Dans le cadre de la 2ᵉ édition de la Conférence mondiale des journalistes scientifiques, qui s’est tenue à l’Université Félix Houphouët-Boigny en Côte d’Ivoire, une visite d’échange a réuni journalistes et chercheurs au Centre National de Recherche Agronomique (CNRA).
Ce moment d’échange a permis de découvrir plusieurs innovations scientifiques locales, dont la production de plantules de manioc hors sol et un système numérique de surveillance des nuisibles du cotonnier.
À travers cette visite, les chercheurs ont voulu montrer comment la science peut apporter des solutions concrètes aux défis agricoles, alimentaires et environnementaux que connaît la région.

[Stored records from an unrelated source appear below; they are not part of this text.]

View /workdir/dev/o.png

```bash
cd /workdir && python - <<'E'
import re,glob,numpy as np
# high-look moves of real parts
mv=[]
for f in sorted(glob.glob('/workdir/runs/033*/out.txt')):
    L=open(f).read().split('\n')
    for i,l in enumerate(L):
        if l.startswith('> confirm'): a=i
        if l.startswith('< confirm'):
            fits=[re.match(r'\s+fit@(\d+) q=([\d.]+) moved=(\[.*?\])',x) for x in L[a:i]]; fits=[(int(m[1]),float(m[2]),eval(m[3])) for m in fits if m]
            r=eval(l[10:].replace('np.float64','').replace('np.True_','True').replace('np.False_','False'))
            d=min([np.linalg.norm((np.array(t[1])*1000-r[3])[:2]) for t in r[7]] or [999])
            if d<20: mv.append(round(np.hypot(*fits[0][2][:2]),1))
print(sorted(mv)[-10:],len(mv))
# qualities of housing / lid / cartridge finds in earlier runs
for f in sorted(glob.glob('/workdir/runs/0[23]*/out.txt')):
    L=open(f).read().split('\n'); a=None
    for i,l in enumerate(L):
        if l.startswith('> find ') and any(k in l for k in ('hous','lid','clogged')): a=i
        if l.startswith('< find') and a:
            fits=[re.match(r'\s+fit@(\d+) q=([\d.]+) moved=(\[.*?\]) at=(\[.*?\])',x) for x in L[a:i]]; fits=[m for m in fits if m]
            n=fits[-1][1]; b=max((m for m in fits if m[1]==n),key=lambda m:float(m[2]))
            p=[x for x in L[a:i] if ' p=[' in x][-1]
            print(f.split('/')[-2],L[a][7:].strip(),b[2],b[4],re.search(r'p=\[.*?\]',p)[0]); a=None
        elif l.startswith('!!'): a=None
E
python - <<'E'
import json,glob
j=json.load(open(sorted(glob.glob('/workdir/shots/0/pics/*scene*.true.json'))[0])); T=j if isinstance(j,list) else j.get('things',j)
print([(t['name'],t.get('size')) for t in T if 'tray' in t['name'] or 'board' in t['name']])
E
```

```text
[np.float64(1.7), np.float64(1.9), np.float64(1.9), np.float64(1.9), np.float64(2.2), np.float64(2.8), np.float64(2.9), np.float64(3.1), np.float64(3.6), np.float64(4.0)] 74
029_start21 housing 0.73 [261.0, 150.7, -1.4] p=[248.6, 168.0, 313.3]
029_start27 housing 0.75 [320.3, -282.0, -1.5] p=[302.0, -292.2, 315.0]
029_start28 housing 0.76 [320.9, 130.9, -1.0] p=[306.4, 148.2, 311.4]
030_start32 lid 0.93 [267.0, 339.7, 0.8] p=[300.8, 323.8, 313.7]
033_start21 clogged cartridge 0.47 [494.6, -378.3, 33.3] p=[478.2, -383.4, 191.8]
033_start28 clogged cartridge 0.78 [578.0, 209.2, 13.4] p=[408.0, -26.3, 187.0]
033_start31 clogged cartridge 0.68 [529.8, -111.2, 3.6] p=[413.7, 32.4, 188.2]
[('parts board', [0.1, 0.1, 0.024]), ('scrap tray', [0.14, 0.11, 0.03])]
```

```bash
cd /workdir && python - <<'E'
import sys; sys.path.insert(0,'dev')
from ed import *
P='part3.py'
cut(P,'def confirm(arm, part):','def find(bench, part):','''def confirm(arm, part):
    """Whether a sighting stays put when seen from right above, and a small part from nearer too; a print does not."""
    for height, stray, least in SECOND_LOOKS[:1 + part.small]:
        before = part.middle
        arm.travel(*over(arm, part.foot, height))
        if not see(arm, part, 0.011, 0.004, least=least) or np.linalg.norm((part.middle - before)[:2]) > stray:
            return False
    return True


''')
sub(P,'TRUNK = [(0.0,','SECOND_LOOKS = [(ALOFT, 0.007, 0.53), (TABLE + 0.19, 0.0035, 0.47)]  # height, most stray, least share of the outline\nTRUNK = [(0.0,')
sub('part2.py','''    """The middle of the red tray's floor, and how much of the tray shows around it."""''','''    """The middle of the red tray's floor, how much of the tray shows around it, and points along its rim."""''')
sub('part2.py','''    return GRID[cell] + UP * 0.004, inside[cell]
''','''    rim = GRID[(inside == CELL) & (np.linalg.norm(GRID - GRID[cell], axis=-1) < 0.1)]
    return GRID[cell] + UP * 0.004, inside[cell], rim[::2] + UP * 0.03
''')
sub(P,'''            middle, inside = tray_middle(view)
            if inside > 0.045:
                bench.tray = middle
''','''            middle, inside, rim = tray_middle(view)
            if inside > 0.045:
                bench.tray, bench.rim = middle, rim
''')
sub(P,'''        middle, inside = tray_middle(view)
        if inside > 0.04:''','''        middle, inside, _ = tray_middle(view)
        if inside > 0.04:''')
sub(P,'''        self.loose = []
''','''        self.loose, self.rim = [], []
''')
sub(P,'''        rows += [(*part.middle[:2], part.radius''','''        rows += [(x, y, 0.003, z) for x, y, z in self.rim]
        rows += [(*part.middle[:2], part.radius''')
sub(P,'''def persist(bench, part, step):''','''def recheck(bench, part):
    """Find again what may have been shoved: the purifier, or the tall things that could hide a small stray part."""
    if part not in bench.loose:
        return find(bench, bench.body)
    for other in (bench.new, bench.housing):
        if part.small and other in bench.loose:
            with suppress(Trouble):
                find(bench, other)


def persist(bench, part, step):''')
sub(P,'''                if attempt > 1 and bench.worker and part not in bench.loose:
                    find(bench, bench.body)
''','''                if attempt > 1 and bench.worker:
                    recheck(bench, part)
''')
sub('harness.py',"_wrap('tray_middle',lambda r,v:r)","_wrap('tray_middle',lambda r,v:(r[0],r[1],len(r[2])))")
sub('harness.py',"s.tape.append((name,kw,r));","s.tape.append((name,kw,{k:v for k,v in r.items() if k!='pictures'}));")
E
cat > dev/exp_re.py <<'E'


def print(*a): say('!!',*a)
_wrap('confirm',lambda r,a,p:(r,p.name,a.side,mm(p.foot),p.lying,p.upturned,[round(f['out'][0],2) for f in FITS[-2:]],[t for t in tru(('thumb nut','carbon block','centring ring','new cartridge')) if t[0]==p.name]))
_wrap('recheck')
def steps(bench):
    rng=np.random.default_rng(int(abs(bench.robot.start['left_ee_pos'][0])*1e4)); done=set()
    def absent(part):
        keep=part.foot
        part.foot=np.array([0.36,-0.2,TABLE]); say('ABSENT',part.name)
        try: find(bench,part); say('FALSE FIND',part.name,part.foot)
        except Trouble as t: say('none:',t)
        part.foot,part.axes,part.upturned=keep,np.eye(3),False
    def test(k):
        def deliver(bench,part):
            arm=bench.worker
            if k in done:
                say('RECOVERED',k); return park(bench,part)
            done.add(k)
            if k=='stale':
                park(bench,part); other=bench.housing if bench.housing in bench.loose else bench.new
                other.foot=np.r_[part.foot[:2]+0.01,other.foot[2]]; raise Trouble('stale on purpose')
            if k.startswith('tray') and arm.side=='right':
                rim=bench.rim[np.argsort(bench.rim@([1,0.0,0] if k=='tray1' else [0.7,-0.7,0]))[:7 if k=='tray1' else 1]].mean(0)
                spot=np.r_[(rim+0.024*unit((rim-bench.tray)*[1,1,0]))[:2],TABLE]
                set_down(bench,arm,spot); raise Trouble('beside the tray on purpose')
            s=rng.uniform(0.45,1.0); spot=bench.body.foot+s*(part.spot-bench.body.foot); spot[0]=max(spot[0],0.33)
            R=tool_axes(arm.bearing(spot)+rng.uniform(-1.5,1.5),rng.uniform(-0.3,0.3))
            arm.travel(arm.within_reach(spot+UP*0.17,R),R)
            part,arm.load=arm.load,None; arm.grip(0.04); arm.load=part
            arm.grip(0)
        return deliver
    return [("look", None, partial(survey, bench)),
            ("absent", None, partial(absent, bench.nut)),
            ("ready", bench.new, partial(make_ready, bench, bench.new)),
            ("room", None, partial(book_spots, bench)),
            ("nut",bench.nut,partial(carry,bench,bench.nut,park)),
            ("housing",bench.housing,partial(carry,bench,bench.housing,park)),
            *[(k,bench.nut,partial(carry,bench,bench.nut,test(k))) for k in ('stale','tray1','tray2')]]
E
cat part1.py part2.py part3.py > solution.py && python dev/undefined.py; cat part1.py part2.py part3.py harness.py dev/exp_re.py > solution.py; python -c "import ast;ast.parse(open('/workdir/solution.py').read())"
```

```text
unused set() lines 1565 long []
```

La technologie appelée SAH (Système Hydroponique Semi-Autotrophe), décrite comme « la production des plantules de manioc hors sol » a été présentée par le Dr Essis Brice Sidoine phytopathologiste, comme une innovation liée à la culture du manioc.
Selon ces explications, cette méthode représente une avancée par rapport aux techniques traditionnelles. « Dans l’historique de la multiplication du manioc, dit-t-il, nous avons déjà au moins six mois pour passer d’un hectare dans la technique de recépage à cinq hectares. ».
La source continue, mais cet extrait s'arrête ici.